Apesar de ser uma cirurgia estética, a lipoaspiração possui algumas particularidades que a tornam um procedimento passível de complicações que podem aumentar a morbimortalidade pós-operatória, principalmente em relação a infiltração, volume aspirado, técnica e condições clínicas do paciente. 

Devido a isso, é necessário que o profissional anestesista e a equipe cirúrgica fiquem atentos a certos protocolos e critérios tanto no período pré-operatório, perioperatório e pós-operatório, para minimizar a ocorrência dessas complicações e tornar o procedimento o mais seguro possível. 

lipoaspiração

Pré-operatório

O período pré-operatório é crucial para que o anestesista tenha conhecimento de todo o passado clínico, patológico, medicamentoso e anestésico do paciente para que ajustes e orientações sejam realizados e para traçar a melhor conduta anestésica para cada paciente em particular, minimizando os riscos e reduzindo a morbimortalidade intra e pós-operatória. 

Durante a anamnese da consulta pré-anestésica, o profissional anestesista deve indagar sobre a presença de patologias como asma, bronquite, hipertensão, diabetes, alergia a alguma medicação ou alimentos, problemas cardíacos ou pulmonares, função renal e sistema endócrino e neurológico. Se o paciente for tabagista, deve-se orientar que ele pare de fumar entre seis e oito semanas antes do procedimento. Caso não seja possível, que pelo menos permaneça 24 horas antes da cirurgia, sem uso de tabaco. 

Muito importante, também, reconhecer as medicações que o paciente faz uso regularmente, pois algumas precisam ser suspensas, como por exemplo: 

Inibidores de apetite: muitos pacientes submetidos à lipoaspiração fazem uso de inibidores de apetite para ajudar na redução do peso, esses medicamentos devem ser suspensos por pelo menos 14 dias antes do procedimento, pois promovem uma hiper estimulação simpática, aumentando os neurotransmissores na fenda sináptica, levando a hipertensão, taquicardia e arritmias. 
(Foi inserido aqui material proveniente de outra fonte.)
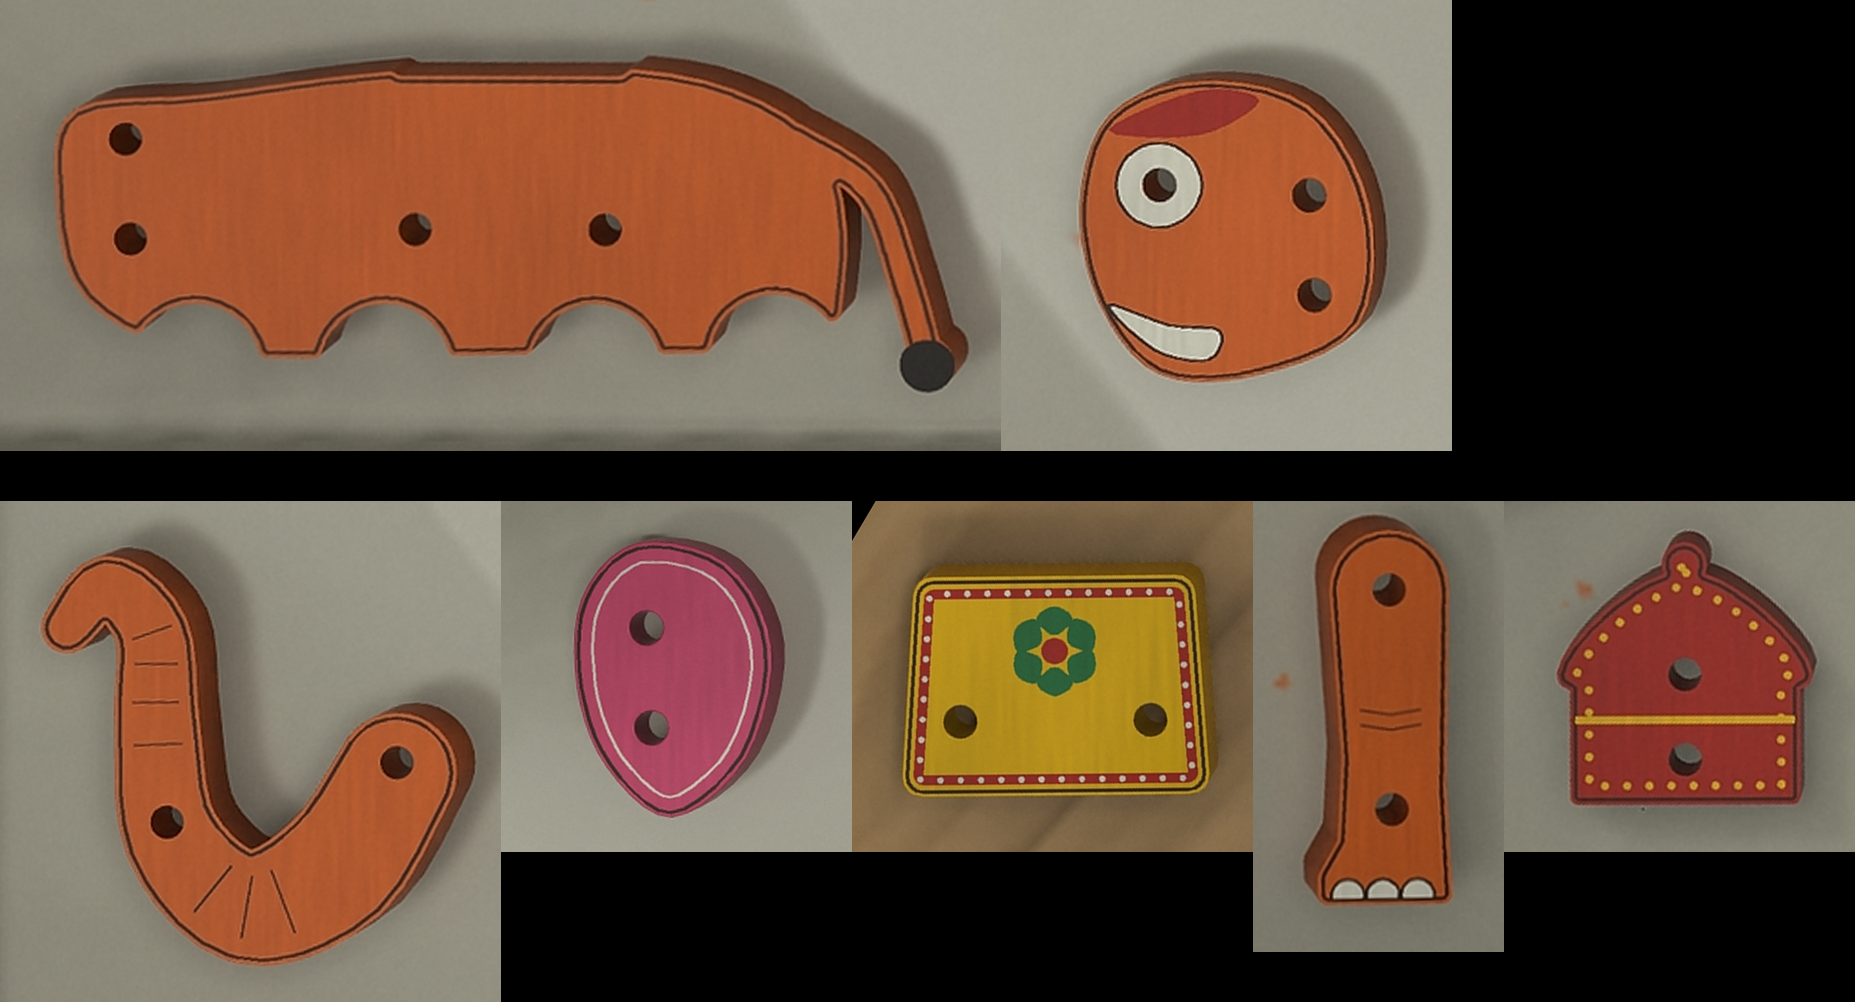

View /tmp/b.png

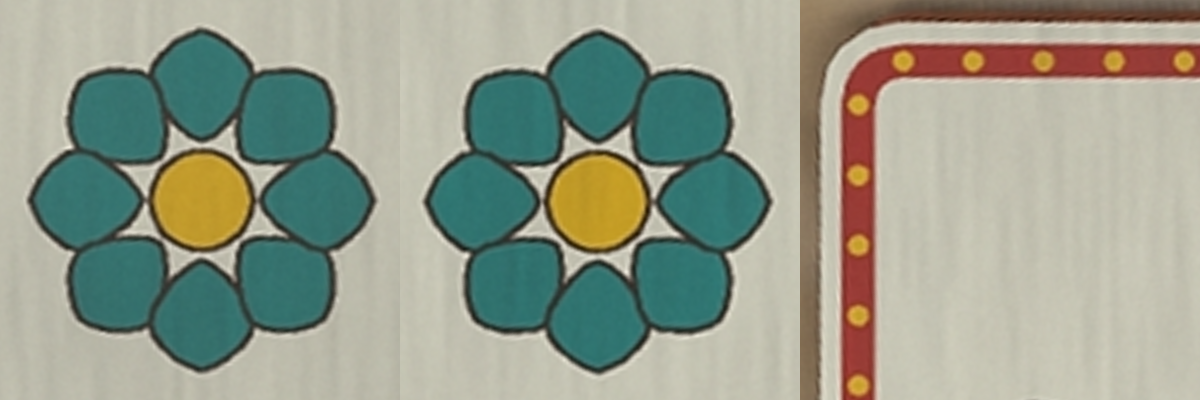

Hipoglicemiantes orais: devem ser suspensos no dia da cirurgia e substituídos pelo uso de insulina conforme esquema de glicemia, já os pacientes usuários de insulina devem ter as suas doses ajustadas de acordo com o jejum. 

Antidepressivos inibidores da MAO: devem ser suspensos 15 dias antes do procedimento, pois promovem uma resposta exagerada às medicações simpaticomiméticas. Os que não inibem a MAO podem permanecer.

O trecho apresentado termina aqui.